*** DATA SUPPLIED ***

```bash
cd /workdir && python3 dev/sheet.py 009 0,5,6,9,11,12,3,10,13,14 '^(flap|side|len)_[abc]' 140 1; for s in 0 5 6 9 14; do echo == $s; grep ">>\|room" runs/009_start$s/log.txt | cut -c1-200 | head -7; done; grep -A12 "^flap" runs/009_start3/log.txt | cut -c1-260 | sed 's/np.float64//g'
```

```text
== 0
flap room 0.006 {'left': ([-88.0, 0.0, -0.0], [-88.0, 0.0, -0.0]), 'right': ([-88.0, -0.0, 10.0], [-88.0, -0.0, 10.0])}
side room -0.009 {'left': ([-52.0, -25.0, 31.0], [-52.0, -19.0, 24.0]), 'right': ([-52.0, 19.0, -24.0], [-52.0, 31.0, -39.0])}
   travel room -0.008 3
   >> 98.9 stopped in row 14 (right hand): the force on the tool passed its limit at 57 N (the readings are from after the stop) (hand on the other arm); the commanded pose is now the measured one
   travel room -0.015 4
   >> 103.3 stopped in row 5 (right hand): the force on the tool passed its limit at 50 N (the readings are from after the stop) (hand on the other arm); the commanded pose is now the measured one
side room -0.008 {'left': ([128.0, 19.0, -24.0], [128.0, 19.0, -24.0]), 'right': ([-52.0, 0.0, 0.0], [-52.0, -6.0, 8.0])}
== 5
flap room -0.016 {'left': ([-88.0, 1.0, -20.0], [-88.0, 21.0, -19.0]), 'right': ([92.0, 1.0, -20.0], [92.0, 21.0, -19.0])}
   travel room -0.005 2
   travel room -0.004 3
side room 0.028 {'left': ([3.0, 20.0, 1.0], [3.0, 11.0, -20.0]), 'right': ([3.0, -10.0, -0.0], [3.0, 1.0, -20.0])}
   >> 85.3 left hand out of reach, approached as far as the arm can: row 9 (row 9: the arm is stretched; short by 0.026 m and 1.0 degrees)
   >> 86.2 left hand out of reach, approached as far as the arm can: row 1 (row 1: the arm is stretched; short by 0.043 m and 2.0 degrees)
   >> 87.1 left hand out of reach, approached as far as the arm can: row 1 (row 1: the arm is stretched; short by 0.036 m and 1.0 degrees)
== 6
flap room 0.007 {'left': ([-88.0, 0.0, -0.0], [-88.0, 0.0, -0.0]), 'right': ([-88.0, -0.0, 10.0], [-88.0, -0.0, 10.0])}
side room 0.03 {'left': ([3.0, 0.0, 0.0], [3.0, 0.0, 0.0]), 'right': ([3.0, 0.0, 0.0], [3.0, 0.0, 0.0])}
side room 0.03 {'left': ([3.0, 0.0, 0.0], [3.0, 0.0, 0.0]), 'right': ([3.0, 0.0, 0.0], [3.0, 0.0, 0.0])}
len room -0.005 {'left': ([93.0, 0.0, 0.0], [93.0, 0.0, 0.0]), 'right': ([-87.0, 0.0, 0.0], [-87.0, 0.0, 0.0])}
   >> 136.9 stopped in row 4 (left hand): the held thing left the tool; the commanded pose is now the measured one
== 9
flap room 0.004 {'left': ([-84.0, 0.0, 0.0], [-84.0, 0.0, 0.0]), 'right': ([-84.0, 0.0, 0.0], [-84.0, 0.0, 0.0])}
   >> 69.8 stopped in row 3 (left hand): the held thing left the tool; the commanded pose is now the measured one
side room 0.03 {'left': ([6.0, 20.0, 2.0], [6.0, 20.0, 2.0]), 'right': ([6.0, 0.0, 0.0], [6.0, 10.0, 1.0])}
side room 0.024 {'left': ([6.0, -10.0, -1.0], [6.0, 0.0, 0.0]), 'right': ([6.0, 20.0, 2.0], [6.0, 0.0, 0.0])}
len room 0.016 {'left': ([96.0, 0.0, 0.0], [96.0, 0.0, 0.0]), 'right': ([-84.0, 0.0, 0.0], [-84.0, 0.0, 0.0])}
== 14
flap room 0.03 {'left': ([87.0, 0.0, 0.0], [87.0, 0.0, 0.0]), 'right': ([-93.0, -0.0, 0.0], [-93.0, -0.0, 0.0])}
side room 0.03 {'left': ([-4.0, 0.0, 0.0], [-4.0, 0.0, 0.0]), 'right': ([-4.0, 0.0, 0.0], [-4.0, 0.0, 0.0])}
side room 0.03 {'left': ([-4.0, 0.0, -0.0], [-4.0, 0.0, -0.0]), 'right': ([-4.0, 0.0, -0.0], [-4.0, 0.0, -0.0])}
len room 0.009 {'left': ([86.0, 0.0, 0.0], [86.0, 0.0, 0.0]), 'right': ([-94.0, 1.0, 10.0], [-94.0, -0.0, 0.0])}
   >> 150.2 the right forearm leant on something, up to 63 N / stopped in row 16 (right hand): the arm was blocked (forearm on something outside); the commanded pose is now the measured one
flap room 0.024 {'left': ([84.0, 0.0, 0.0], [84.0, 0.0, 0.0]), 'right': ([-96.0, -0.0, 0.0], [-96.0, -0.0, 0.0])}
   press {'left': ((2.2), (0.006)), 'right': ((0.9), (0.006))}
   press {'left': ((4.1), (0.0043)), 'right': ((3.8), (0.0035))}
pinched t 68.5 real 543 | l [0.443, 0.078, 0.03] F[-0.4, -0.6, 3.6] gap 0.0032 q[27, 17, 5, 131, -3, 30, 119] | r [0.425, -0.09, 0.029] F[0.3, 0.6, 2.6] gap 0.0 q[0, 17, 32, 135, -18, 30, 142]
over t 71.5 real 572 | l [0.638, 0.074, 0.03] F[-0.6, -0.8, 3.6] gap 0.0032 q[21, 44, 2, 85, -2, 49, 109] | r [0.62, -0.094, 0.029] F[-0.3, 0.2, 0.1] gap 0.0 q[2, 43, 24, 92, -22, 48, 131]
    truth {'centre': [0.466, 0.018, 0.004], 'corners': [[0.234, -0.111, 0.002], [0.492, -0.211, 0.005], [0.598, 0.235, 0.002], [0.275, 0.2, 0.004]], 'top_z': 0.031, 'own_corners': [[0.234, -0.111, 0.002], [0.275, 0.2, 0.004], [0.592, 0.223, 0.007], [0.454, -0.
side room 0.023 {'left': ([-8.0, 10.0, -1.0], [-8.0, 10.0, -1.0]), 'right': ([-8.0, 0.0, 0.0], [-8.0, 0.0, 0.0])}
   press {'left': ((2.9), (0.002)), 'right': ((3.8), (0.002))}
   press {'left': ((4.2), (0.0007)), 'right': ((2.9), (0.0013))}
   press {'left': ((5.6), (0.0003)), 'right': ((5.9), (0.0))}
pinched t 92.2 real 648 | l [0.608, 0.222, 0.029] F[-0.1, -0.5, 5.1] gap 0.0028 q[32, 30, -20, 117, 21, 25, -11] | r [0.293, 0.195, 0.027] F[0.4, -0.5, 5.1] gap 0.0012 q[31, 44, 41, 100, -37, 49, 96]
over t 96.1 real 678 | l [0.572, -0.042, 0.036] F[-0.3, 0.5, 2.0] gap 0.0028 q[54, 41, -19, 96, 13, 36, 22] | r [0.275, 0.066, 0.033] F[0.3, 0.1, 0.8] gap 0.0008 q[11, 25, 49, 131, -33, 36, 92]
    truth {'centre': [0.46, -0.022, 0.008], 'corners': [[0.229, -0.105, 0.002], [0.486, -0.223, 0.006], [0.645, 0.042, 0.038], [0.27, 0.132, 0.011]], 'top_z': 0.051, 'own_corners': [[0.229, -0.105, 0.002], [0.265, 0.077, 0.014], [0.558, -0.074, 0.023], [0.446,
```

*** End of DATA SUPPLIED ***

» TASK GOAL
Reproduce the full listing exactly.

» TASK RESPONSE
```bash
cd /workdir && python3 dev/sheet.py 009 0,5,6,9,11,12,3,10,13,14 '^(flap|side|len)_[abc]' 140 1; for s in 0 5 6 9 14; do echo == $s; grep ">>\|room" runs/009_start$s/log.txt | cut -c1-200 | head -7; done; grep -A12 "^flap" runs/009_start3/log.txt | cut -c1-260 | sed 's/np.float64//g'
```

```text
== 0
flap room 0.006 {'left': ([-88.0, 0.0, -0.0], [-88.0, 0.0, -0.0]), 'right': ([-88.0, -0.0, 10.0], [-88.0, -0.0, 10.0])}
side room -0.009 {'left': ([-52.0, -25.0, 31.0], [-52.0, -19.0, 24.0]), 'right': ([-52.0, 19.0, -24.0], [-52.0, 31.0, -39.0])}
   travel room -0.008 3
   >> 98.9 stopped in row 14 (right hand): the force on the tool passed its limit at 57 N (the readings are from after the stop) (hand on the other arm); the commanded pose is now the measured one
   travel room -0.015 4
   >> 103.3 stopped in row 5 (right hand): the force on the tool passed its limit at 50 N (the readings are from after the stop) (hand on the other arm); the commanded pose is now the measured one
side room -0.008 {'left': ([128.0, 19.0, -24.0], [128.0, 19.0, -24.0]), 'right': ([-52.0, 0.0, 0.0], [-52.0, -6.0, 8.0])}
== 5
flap room -0.016 {'left': ([-88.0, 1.0, -20.0], [-88.0, 21.0, -19.0]), 'right': ([92.0, 1.0, -20.0], [92.0, 21.0, -19.0])}
   travel room -0.005 2
   travel room -0.004 3
side room 0.028 {'left': ([3.0, 20.0, 1.0], [3.0, 11.0, -20.0]), 'right': ([3.0, -10.0, -0.0], [3.0, 1.0, -20.0])}
   >> 85.3 left hand out of reach, approached as far as the arm can: row 9 (row 9: the arm is stretched; short by 0.026 m and 1.0 degrees)
   >> 86.2 left hand out of reach, approached as far as the arm can: row 1 (row 1: the arm is stretched; short by 0.043 m and 2.0 degrees)
   >> 87.1 left hand out of reach, approached as far as the arm can: row 1 (row 1: the arm is stretched; short by 0.036 m and 1.0 degrees)
== 6
flap room 0.007 {'left': ([-88.0, 0.0, -0.0], [-88.0, 0.0, -0.0]), 'right': ([-88.0, -0.0, 10.0], [-88.0, -0.0, 10.0])}
side room 0.03 {'left': ([3.0, 0.0, 0.0], [3.0, 0.0, 0.0]), 'right': ([3.0, 0.0, 0.0], [3.0, 0.0, 0.0])}
side room 0.03 {'left': ([3.0, 0.0, 0.0], [3.0, 0.0, 0.0]), 'right': ([3.0, 0.0, 0.0], [3.0, 0.0, 0.0])}
len room -0.005 {'left': ([93.0, 0.0, 0.0], [93.0, 0.0, 0.0]), 'right': ([-87.0, 0.0, 0.0], [-87.0, 0.0, 0.0])}
   >> 136.9 stopped in row 4 (left hand): the held thing left the tool; the commanded pose is now the measured one
== 9
flap room 0.004 {'left': ([-84.0, 0.0, 0.0], [-84.0, 0.0, 0.0]), 'right': ([-84.0, 0.0, 0.0], [-84.0, 0.0, 0.0])}
   >> 69.8 stopped in row 3 (left hand): the held thing left the tool; the commanded pose is now the measured one
side room 0.03 {'left': ([6.0, 20.0, 2.0], [6.0, 20.0, 2.0]), 'right': ([6.0, 0.0, 0.0], [6.0, 10.0, 1.0])}
side room 0.024 {'left': ([6.0, -10.0, -1.0], [6.0, 0.0, 0.0]), 'right': ([6.0, 20.0, 2.0], [6.0, 0.0, 0.0])}
len room 0.016 {'left': ([96.0, 0.0, 0.0], [96.0, 0.0, 0.0]), 'right': ([-84.0, 0.0, 0.0], [-84.0, 0.0, 0.0])}
== 14
flap room 0.03 {'left': ([87.0, 0.0, 0.0], [87.0, 0.0, 0.0]), 'right': ([-93.0, -0.0, 0.0], [-93.0, -0.0, 0.0])}
side room 0.03 {'left': ([-4.0, 0.0, 0.0], [-4.0, 0.0, 0.0]), 'right': ([-4.0, 0.0, 0.0], [-4.0, 0.0, 0.0])}
side room 0.03 {'left': ([-4.0, 0.0, -0.0], [-4.0, 0.0, -0.0]), 'right': ([-4.0, 0.0, -0.0], [-4.0, 0.0, -0.0])}
len room 0.009 {'left': ([86.0, 0.0, 0.0], [86.0, 0.0, 0.0]), 'right': ([-94.0, 1.0, 10.0], [-94.0, -0.0, 0.0])}
   >> 150.2 the right forearm leant on something, up to 63 N / stopped in row 16 (right hand): the arm was blocked (forearm on something outside); the commanded pose is now the measured one
flap room 0.024 {'left': ([84.0, 0.0, 0.0], [84.0, 0.0, 0.0]), 'right': ([-96.0, -0.0, 0.0], [-96.0, -0.0, 0.0])}
   press {'left': ((2.2), (0.006)), 'right': ((0.9), (0.006))}
   press {'left': ((4.1), (0.0043)), 'right': ((3.8), (0.0035))}
pinched t 68.5 real 543 | l [0.443, 0.078, 0.03] F[-0.4, -0.6, 3.6] gap 0.0032 q[27, 17, 5, 131, -3, 30, 119] | r [0.425, -0.09, 0.029] F[0.3, 0.6, 2.6] gap 0.0 q[0, 17, 32, 135, -18, 30, 142]
over t 71.5 real 572 | l [0.638, 0.074, 0.03] F[-0.6, -0.8, 3.6] gap 0.0032 q[21, 44, 2, 85, -2, 49, 109] | r [0.62, -0.094, 0.029] F[-0.3, 0.2, 0.1] gap 0.0 q[2, 43, 24, 92, -22, 48, 131]
    truth {'centre': [0.466, 0.018, 0.004], 'corners': [[0.234, -0.111, 0.002], [0.492, -0.211, 0.005], [0.598, 0.235, 0.002], [0.275, 0.2, 0.004]], 'top_z': 0.031, 'own_corners': [[0.234, -0.111, 0.002], [0.275, 0.2, 0.004], [0.592, 0.223, 0.007], [0.454, -0.
side room 0.023 {'left': ([-8.0, 10.0, -1.0], [-8.0, 10.0, -1.0]), 'right': ([-8.0, 0.0, 0.0], [-8.0, 0.0, 0.0])}
   press {'left': ((2.9), (0.002)), 'right': ((3.8), (0.002))}
   press {'left': ((4.2), (0.0007)), 'right': ((2.9), (0.0013))}
   press {'left': ((5.6), (0.0003)), 'right': ((5.9), (0.0))}
pinched t 92.2 real 648 | l [0.608, 0.222, 0.029] F[-0.1, -0.5, 5.1] gap 0.0028 q[32, 30, -20, 117, 21, 25, -11] | r [0.293, 0.195, 0.027] F[0.4, -0.5, 5.1] gap 0.0012 q[31, 44, 41, 100, -37, 49, 96]
over t 96.1 real 678 | l [0.572, -0.042, 0.036] F[-0.3, 0.5, 2.0] gap 0.0028 q[54, 41, -19, 96, 13, 36, 22] | r [0.275, 0.066, 0.033] F[0.3, 0.1, 0.8] gap 0.0008 q[11, 25, 49, 131, -33, 36, 92]
    truth {'centre': [0.46, -0.022, 0.008], 'corners': [[0.229, -0.105, 0.002], [0.486, -0.223, 0.006], [0.645, 0.042, 0.038], [0.27, 0.132, 0.011]], 'top_z': 0.051, 'own_corners': [[0.229, -0.105, 0.002], [0.265, 0.077, 0.014], [0.558, -0.074, 0.023], [0.446,
```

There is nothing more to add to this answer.